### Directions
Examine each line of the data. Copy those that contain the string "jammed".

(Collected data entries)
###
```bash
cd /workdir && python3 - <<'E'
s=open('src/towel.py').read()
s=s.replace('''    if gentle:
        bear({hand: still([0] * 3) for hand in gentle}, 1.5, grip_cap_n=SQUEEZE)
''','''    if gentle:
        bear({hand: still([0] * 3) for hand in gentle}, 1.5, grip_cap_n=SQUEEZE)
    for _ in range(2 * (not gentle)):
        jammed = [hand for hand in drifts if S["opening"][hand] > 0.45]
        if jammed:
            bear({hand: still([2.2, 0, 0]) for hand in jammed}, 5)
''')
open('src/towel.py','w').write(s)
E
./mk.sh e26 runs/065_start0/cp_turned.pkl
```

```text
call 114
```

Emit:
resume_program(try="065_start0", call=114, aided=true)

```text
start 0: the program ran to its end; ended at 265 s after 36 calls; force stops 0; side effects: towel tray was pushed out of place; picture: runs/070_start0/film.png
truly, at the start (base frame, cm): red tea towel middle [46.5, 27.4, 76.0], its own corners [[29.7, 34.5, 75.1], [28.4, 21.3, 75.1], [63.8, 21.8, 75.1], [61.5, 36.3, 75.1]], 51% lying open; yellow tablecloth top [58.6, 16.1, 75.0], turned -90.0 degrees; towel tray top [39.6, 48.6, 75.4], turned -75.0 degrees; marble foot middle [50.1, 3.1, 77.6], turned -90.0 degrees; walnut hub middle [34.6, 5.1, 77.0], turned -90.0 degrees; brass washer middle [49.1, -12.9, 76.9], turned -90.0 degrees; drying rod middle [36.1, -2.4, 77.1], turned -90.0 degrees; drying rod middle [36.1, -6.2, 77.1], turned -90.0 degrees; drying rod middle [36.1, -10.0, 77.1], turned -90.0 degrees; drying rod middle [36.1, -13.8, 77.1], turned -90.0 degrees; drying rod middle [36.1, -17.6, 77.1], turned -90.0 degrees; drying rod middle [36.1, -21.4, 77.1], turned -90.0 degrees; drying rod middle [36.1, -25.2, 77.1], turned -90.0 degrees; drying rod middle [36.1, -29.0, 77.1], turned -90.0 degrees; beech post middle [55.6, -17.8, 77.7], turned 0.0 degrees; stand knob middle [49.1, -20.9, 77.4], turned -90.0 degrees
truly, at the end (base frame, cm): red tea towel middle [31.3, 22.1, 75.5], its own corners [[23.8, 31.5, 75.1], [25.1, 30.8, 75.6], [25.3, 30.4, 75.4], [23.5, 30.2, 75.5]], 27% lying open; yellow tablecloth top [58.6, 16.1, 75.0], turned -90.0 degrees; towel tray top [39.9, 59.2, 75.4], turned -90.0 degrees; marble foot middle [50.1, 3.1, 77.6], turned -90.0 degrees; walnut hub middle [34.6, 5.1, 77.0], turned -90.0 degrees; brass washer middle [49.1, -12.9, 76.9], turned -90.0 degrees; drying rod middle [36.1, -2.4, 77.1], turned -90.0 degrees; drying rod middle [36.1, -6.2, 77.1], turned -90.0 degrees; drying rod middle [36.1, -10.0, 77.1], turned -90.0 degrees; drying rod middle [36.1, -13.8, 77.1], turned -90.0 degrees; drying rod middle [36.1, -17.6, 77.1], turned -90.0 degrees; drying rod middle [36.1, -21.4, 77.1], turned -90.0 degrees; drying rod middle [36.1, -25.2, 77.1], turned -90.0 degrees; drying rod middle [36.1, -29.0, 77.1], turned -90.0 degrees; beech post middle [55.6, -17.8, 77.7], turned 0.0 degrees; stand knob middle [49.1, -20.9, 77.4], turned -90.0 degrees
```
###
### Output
        jammed = [hand for hand in drifts if S["opening"][hand] > 0.45]
        if jammed:
            bear({hand: still([2.2, 0, 0]) for hand in jammed}, 5)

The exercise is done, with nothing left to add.